James Paxton has carried a ton of hype with him during his time with the Mariners. But, could 2017 finally be the year he finally shines?
For years it seems that fantasy owners have waited for the long-predicted breakout season from James Paxton. The enigmatic Mariners’ lefty has always possessed the arm talent to shine, but could never put it all together in one season. But, could 2017 finally be the year?
Paxton’s story is long told. The former fourth-round pick looked the part of a top prospect coming out of high school, eventually climbing the ranks to get on top-100 prospect lists. After doing well in the minors, Marines’ fans patiently anticipated his arrival in the big leagues. He debuted in 2013 but has never stuck in the big league thanks to injuries and ineffectiveness.
Heading into 2016, fantasy owners had an eye on him but a terrible spring performance had him ticketed for AAA and for most of the season. However, that early demotion may have been a career-altering move. While at AAA, Tacoma’s pitching coach offered that Paxton should change his arm slot in order to help tune his mechanics. This suggestion could not have gone better.
Paxton moved from throwiJng basically over the top to more of a three-quarters release. After learning to repeat that delivery, he would find himself being recalled by the Mariners in June. He finished the 2016 season with a 3.79 ERA/ 1.30 WHIP/117 K line over 20 starts. In June in and July, he posted ERAs over 4.00, but he was nearly unhittable to finish the season.
The new arm slot saw his fastball velocity to climb by nearly 2 mph.

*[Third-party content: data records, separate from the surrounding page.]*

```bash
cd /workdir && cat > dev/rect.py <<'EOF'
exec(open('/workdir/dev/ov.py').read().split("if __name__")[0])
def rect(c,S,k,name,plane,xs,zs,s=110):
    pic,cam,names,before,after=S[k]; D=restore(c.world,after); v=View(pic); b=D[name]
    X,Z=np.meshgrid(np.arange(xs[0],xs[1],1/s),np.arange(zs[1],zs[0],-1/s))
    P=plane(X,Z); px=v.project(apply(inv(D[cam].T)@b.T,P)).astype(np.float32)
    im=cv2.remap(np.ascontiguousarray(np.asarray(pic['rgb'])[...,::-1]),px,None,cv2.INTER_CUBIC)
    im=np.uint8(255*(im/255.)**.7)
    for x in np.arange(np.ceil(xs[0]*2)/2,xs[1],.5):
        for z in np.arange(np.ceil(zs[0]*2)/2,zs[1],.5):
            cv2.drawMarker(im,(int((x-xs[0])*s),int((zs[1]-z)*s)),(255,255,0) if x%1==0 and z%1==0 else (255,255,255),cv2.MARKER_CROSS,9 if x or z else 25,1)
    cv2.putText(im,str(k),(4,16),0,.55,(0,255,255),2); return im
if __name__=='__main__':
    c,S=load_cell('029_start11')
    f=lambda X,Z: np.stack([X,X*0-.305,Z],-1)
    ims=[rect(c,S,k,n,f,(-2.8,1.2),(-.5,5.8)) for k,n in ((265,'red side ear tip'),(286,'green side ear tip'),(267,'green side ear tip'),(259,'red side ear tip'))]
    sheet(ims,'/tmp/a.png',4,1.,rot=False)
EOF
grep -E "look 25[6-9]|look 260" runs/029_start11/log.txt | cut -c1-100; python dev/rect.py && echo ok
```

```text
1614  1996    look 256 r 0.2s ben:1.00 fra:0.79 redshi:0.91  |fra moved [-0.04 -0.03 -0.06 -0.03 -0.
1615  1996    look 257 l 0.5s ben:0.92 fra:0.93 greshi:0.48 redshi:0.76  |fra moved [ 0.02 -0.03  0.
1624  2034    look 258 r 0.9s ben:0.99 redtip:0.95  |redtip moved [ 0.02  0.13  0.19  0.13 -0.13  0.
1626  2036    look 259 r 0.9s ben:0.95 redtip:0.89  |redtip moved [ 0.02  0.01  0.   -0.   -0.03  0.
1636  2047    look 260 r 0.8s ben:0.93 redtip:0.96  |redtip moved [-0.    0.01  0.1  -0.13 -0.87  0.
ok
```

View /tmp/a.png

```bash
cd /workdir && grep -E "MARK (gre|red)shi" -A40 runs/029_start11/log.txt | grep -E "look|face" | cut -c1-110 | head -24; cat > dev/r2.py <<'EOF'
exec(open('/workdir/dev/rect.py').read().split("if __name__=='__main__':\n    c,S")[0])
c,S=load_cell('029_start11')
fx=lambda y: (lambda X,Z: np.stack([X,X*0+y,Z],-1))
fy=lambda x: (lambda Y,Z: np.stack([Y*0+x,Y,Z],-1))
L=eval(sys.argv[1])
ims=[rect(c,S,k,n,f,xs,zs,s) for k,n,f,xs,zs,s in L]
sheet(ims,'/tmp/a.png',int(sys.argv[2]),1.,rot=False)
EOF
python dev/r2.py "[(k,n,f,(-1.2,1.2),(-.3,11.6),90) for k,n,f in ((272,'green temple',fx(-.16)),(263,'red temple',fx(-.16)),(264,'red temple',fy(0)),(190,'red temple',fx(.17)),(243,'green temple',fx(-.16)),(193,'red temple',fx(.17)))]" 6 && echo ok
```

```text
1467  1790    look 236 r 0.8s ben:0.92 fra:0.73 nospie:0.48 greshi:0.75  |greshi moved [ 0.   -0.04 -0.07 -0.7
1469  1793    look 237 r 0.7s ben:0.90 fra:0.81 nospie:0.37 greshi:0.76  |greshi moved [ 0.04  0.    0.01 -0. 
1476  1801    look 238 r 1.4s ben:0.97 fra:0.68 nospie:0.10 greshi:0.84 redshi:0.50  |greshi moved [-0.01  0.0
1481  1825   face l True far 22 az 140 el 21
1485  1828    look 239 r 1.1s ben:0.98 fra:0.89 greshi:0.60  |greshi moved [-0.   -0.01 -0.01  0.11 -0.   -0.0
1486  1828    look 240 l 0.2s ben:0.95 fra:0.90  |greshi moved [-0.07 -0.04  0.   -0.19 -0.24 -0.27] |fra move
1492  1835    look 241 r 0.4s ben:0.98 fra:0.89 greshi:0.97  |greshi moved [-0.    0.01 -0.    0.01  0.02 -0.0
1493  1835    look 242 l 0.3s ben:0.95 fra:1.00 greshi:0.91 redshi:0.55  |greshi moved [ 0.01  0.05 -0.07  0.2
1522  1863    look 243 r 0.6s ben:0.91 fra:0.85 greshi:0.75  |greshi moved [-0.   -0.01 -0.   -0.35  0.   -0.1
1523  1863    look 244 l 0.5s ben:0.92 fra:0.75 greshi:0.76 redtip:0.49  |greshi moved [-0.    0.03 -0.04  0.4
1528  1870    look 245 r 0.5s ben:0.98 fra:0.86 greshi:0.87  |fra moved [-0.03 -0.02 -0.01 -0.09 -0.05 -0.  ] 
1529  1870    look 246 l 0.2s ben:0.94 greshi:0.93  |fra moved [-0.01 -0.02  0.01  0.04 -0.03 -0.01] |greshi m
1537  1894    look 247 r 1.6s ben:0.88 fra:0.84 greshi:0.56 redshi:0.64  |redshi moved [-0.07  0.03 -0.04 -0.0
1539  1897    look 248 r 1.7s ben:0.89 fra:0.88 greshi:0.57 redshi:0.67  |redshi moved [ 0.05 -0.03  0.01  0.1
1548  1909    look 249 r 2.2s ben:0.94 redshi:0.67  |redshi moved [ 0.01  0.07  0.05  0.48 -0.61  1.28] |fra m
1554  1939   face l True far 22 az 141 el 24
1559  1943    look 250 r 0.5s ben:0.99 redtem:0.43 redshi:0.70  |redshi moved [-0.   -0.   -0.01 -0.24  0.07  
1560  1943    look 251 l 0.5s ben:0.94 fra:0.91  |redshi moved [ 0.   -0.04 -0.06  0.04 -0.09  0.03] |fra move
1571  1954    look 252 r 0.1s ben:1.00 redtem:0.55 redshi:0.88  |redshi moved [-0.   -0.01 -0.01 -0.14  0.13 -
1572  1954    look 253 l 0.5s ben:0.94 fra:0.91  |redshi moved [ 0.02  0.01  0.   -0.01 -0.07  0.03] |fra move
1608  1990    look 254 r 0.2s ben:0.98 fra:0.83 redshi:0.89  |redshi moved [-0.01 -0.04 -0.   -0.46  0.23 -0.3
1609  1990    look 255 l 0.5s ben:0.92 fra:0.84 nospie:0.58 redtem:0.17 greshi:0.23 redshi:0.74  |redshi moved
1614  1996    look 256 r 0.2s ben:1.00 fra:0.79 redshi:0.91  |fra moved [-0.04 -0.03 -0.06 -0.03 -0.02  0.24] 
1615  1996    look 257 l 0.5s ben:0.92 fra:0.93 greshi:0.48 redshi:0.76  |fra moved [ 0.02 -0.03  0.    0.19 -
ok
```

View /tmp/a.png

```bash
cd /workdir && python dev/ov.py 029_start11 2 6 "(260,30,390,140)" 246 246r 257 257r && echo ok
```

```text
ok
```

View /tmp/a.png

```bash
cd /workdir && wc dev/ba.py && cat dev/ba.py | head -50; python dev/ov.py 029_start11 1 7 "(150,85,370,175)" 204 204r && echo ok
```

His fastball averaged 97 mph last season, ranking him behind only Nathan Eovaldi and Noah Syndergaard among league leaders. The uptick is velocity is clearly a positive sign, but the inclusion of a cutter also played into his success.
Paxton was mainly a fastball/curveball pitcher in his three previous major league stints, but the inclusion of a cutter last season did wonders for his game. By upping his cutter use to nearly 20%, he added an element to his pitch mix that was just another wrinkle hitters that had to think about. Over the last four months of the season, batters did not post more than a .250 AVG against the pitch, allowing Paxton to have just another tool at his disposal.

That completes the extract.